Lembram do que eu falei sobre a Lei de Imigração espanhola? Jamais deveríamos tratar de reforma trabalhista no Brasil sem falar da particularidade do regime escravocrata moderno que ainda se mantém à custa de quem? Dos imigrantes, também, apesar de que estes são proporcionalmente em menor número, num Brasil gigante. Mas principalmente já não dá pra esconder o debate que atualmente mais pega fogo no Brasil. A exclusão, a precariedade, a morte, no Brasil tem cor. E todos sempre soubemos qual é. A única diferença é que a hipocrisia dos nossos próprios privilégios brancos já não consegue se manter. E o pior é que não porque haja uma revolução social em curso no Brasil. É que, ao chegar no fundo do poço, a barbárie sobre a vida de qualquer ser humano não branco no Brasil os faz gritar de desespero e indignação: e agora que já perdemos tudo o que tínhamos de perder? Fazer o quê?

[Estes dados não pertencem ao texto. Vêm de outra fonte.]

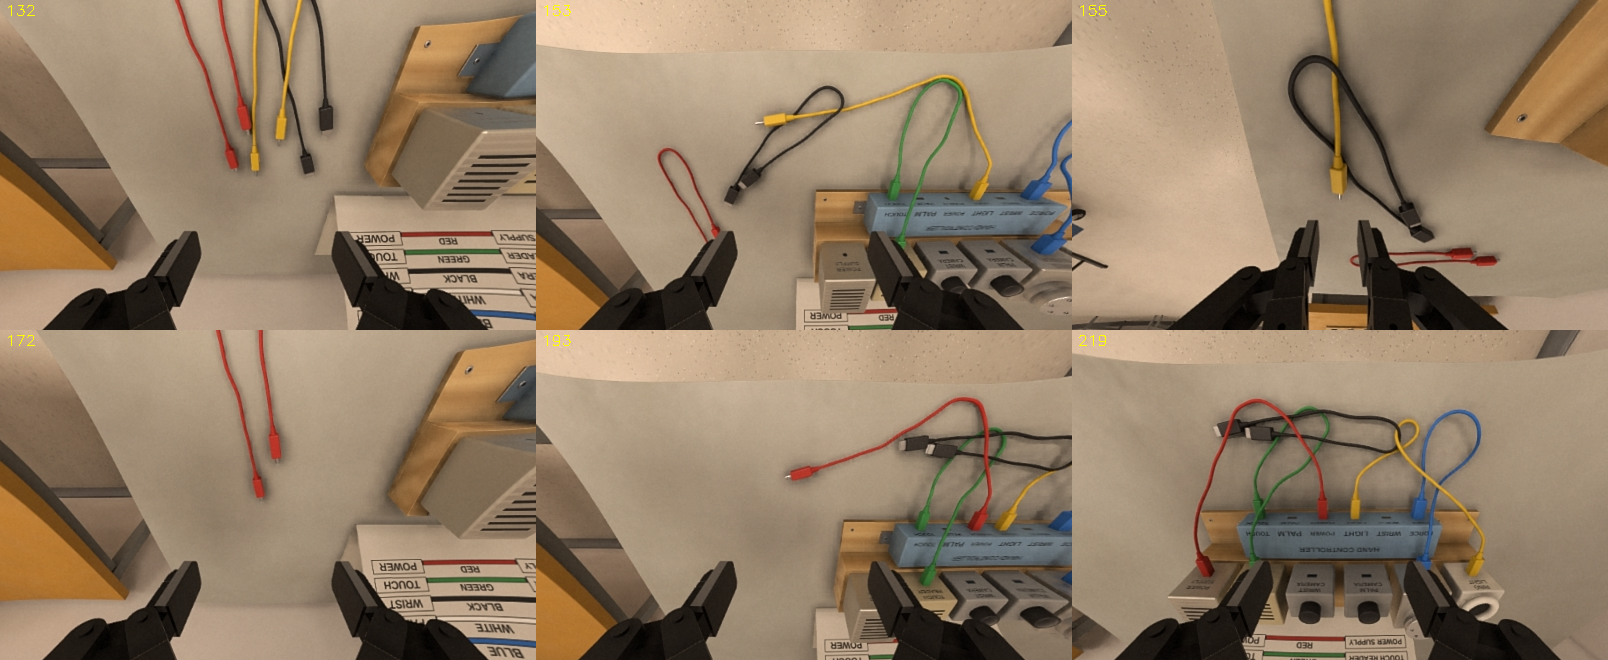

Em tempo: o Lula sabe muito bem que o que há de falar-se não é da norma de cada país, mas da regulamentação de uma normativa internacional, da Organização Internacional do Trabalho, da OIT. É disso, da Convenção 151 e 158 da OIT. AQUELA que foi entregue pela própria CUT ao próprio Lula no Planalto, no primeiro ano de governo seu (precisamente no dia 14 de fevereiro). Aquela OIT que ninguém mencionou quando aprovou sua reforma: Temer e o PP espanhol. O Lula, candidato, sabe que o nome é complicado: ultratividade, proibida por sentença do STF brasileiro e que a manchete da website da CUT diz que foi recuperada na Espanha. Ele, mais que ninguém, sabe onde o sapato aperta.
Eu sou e serei CUTista (da CUT, no Brasil) mas estampar, HOJE, 4/2/2022, na primeira página da website da Central a manchete, em letras maiúsculas “ACABOU COM BICOS: Congresso da Espanha aprova reforma que garante mais direito aos trabalhadores” é uma ofensa a qualquer brasileiro que vive na Espanha e que está sofrendo na pele, literalmente, a verdade que essa manchete – vergonhosa, a meu ver! – esconde. Assim não vale. Quer debate? Vamos fazer…
@1flaviocarvalho. @quixotemacunaima. Sociólogo e Escritor. Ex dirigente sindical da CUT e ex Formador da Escola de Formação da CUT no Nordeste. Barcelona, 4 de fevereiro de 2022.